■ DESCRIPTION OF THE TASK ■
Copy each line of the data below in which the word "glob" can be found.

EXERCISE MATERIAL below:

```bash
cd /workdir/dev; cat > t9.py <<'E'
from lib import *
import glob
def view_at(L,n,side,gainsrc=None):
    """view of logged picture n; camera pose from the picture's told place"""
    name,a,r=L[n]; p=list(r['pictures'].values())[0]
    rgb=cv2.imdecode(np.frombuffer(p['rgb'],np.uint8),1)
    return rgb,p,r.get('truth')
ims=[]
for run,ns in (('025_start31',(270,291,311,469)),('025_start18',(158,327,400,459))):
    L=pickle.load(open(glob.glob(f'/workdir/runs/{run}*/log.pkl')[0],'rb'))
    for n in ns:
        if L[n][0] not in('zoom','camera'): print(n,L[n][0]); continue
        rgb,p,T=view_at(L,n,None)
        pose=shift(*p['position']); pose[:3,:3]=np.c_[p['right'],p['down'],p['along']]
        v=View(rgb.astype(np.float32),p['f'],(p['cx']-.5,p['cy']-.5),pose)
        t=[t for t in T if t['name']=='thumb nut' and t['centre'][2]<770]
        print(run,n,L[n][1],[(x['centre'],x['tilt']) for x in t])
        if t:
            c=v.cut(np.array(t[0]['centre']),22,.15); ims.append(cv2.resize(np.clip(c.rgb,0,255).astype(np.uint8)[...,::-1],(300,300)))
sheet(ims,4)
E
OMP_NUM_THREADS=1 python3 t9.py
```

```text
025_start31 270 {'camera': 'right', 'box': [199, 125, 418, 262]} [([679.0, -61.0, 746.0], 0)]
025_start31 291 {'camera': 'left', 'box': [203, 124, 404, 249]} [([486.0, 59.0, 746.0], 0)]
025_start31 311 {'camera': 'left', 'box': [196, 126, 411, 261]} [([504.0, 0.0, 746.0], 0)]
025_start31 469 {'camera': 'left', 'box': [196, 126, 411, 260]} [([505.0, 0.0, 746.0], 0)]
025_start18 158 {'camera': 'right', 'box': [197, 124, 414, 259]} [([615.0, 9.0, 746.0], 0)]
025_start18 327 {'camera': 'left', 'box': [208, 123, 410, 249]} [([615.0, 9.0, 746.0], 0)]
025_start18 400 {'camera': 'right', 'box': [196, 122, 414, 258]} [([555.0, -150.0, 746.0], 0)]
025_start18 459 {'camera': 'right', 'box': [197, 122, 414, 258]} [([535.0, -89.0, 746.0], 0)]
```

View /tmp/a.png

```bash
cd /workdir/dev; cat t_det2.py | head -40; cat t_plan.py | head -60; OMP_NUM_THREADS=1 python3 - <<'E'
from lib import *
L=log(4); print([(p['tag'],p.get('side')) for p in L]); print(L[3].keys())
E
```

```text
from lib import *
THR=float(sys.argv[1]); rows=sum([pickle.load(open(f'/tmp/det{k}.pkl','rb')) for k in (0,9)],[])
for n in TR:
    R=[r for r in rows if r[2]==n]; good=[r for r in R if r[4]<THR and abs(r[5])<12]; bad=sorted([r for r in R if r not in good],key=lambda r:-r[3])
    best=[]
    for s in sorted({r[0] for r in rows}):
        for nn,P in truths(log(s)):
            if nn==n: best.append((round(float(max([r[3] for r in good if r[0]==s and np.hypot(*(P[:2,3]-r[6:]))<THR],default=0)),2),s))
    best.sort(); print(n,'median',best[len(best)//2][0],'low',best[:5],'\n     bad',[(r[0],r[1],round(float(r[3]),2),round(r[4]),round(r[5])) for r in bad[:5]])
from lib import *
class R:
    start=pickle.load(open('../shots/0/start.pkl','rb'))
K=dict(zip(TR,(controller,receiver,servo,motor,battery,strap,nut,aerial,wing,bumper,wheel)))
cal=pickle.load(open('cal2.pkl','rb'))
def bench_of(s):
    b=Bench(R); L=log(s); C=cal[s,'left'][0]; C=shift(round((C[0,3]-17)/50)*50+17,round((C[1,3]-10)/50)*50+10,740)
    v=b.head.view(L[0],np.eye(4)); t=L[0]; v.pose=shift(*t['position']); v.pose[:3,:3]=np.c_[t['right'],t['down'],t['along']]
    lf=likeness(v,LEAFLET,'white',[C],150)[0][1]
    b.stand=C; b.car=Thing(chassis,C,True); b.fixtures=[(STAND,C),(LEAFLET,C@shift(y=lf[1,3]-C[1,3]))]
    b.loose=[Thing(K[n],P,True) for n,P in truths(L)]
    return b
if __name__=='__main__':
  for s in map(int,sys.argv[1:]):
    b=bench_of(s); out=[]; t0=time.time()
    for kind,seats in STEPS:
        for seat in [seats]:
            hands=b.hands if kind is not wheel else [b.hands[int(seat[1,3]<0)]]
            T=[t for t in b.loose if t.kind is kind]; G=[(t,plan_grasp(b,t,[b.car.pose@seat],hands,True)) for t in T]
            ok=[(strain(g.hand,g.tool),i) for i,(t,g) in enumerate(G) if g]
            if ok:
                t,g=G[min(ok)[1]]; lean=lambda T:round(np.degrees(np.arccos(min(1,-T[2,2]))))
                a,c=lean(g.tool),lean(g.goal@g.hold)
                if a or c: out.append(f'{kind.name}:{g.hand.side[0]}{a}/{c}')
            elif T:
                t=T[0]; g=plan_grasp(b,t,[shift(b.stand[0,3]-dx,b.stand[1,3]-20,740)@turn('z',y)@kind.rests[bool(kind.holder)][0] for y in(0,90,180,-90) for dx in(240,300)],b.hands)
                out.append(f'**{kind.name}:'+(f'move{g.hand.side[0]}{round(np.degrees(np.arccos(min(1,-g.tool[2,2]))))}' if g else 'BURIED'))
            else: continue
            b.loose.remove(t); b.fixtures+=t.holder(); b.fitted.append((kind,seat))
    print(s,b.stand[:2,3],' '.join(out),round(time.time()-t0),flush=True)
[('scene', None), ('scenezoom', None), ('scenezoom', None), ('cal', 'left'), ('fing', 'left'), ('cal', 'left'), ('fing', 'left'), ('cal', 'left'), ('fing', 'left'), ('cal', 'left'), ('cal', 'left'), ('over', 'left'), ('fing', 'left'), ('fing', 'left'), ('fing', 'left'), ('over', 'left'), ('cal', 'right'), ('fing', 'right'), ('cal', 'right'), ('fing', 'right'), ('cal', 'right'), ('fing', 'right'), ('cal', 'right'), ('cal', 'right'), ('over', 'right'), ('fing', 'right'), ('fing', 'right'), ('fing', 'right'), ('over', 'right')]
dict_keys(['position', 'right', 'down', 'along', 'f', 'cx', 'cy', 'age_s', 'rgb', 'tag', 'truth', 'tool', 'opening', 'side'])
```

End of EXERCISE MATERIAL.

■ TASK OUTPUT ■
import glob
    L=pickle.load(open(glob.glob(f'/workdir/runs/{run}*/log.pkl')[0],'rb'))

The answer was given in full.